The Engineering Index: The Past and the Present


The purpose of this paper is to present a historical account of the many innovations introduced in this publication since its creation in 1884. This is a commemorative article for the 125th anniversary of one of the most important bibliographic sources for engineering and technology information. The paper is divided into five sections: J.B. Johnson: an Engineer, Scholar, Pioneer in Informatics and Humanist; The First Years up to the 1950’s; The Sixties and Seventies; The 1980’s through 2009; and The Ei Village and its Creator John Regazzi. Each section describes major changes, improvements, management and editorial decisions introduced. It also presents some information on the people that have made The Engineering Index (Compendex) a valuable resource such as J.B. Johnson, Bill M Woods, John E. Creps, and John Regazzi.


The prominence of The Engineering Index as a technical and scientific information service has being recognized through the years. In 1976, Mildren1 described it as “the major transdisciplinary index in the world’s engineering literature.” There are no doubts that this publication has been used for the last 125 years by engineers and technical staff all over the world, people that in one way or another have contributed to the development of today’s modern society. Therefore, Ei is an intrinsic part of the history of technology. The history of The Engineering Index has been presented by several authors at different times. The most prominent have been the works of Hannum2, Bissell3, Landau4, and Woods5 which combined cover details from 1884 to 1984. More recently, Youngman6 wrote about how the role of librarians has changed as reflected by the changes in the The Engineering Index as occurred, and Lafferty and Porter7 in 2005 did a comprehensive review of Compendex. This article does not pretend to be a critical historical presentation of this publication; the intent is to present in one shot some interesting human and technical aspects of this publication that the author has found fascinating when preparing an exhibit to commemorate the 125th anniversary of Ei.

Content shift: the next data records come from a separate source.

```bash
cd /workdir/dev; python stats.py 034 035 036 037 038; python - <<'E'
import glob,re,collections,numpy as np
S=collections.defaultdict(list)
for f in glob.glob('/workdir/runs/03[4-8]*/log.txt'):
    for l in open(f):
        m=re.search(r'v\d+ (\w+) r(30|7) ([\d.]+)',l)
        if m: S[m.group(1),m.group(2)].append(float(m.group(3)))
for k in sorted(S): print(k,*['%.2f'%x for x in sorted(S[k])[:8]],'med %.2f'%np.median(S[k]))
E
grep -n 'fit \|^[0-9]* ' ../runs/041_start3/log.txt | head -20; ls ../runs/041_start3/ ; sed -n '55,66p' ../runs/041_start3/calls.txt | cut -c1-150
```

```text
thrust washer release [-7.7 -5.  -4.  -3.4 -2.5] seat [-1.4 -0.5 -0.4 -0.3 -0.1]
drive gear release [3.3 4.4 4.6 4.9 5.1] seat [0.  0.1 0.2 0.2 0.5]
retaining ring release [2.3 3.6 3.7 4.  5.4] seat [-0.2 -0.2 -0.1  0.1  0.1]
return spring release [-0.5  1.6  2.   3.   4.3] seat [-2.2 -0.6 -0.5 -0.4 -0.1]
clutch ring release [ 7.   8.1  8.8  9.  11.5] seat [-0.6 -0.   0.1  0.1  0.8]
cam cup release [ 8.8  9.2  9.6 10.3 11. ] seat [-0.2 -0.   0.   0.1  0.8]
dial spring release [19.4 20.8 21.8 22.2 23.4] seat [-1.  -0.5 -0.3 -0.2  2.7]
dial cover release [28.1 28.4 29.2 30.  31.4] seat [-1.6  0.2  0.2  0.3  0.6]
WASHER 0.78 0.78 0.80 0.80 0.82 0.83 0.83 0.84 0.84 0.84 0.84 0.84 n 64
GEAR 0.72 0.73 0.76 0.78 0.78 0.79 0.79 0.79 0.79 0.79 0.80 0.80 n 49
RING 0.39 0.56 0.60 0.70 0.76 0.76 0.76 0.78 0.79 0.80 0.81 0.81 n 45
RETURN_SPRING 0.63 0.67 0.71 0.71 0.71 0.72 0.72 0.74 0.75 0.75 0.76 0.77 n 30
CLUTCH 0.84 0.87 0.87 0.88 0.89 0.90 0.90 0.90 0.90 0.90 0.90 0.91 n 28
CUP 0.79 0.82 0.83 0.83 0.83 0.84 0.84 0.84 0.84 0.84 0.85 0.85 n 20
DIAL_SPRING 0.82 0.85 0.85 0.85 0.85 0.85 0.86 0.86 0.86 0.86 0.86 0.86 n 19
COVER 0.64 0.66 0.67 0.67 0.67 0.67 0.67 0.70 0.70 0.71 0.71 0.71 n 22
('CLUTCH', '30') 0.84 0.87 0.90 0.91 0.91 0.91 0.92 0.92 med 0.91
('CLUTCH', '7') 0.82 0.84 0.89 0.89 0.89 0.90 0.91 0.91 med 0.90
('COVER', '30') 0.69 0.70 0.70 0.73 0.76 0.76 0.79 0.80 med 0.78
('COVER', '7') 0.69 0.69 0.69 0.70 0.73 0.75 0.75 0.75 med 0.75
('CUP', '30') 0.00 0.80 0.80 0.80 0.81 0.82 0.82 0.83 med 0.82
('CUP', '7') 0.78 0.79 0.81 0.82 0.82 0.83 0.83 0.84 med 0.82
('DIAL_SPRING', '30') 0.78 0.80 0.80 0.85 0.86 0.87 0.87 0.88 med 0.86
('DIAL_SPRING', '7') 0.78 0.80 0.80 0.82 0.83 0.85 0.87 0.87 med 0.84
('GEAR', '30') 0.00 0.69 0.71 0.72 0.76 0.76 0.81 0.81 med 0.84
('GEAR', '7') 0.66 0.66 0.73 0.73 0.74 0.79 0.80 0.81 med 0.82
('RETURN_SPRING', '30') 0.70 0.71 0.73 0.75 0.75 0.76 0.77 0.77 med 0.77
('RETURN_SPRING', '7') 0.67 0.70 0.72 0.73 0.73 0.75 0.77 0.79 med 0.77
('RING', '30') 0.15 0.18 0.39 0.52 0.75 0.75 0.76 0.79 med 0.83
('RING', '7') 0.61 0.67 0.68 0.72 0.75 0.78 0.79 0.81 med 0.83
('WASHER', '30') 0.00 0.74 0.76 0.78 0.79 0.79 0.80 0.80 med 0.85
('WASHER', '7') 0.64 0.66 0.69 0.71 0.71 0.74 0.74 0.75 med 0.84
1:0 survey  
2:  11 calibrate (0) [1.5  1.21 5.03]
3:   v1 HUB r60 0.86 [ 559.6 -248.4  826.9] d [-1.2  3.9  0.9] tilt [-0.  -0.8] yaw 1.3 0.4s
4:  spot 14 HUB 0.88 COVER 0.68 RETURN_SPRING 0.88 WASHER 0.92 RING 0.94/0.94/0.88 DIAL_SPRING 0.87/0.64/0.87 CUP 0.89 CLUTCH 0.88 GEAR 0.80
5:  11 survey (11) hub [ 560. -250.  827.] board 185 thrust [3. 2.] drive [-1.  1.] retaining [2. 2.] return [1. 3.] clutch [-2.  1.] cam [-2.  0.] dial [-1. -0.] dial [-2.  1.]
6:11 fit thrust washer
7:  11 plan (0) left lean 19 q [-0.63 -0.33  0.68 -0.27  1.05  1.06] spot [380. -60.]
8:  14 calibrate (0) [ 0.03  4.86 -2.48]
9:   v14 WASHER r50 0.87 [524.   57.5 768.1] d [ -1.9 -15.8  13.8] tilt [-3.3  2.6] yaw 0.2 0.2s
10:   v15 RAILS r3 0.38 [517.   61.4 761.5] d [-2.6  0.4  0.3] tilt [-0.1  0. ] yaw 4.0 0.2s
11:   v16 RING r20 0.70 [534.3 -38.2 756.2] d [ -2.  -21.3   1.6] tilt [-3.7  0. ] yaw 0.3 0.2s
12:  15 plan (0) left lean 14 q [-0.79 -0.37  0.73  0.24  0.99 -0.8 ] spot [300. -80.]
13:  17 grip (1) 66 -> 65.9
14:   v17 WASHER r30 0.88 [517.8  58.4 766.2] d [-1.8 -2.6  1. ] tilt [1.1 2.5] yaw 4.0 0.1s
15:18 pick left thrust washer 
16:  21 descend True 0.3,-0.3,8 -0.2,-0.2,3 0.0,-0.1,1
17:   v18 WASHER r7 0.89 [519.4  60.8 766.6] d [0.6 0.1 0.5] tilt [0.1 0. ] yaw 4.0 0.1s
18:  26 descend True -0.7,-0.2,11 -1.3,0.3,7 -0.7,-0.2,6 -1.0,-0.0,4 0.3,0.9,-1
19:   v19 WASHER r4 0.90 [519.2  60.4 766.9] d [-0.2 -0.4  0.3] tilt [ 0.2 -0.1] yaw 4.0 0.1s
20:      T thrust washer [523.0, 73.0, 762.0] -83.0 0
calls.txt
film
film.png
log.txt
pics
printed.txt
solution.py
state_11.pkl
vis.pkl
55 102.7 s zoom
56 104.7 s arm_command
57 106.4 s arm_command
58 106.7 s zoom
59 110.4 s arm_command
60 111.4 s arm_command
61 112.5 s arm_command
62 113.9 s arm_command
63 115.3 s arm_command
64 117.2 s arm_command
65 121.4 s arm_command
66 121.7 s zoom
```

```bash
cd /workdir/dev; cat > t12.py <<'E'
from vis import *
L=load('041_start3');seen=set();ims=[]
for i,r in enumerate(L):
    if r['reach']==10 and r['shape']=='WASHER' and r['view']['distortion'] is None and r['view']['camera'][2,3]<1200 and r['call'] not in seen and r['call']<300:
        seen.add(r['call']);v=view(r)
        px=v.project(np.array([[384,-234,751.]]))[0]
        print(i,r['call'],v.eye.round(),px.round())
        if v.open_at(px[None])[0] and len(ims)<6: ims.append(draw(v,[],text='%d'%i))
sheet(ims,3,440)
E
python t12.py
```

J.B. Johnson: an Engineer, Scholar, Pioneer in Informatics and Humanist

It is not easy to picture how life in academia was at the end of the nineteenth century without the basic comforts of modern society. The truth is that it was a time of many creative ideas that put in place the foundation for the development of new technological progress. J.B. Johnson was one of those creative people, but what set him apart was that he not only mastered the technology of his profession but also discovered the need for better organization of the technical literature. Out of his interest for doing things better, the idea of an index for the engineering literature was born.

Norman F. Koch8, in his short biography of J. B. Johnson, best describes the beginning of The Engineering Index: “The Index of Current Engineering Literature” was started by professor Johnson because he found the need of such an index while doing research work. It originated in an outline of a few of his own engineering journals. This suggested a more complete index which

Osorio, N. (2010, June), The Engineering Index: The Past And The Present Paper presented at 2010 Annual Conference & Exposition, Louisville, Kentucky.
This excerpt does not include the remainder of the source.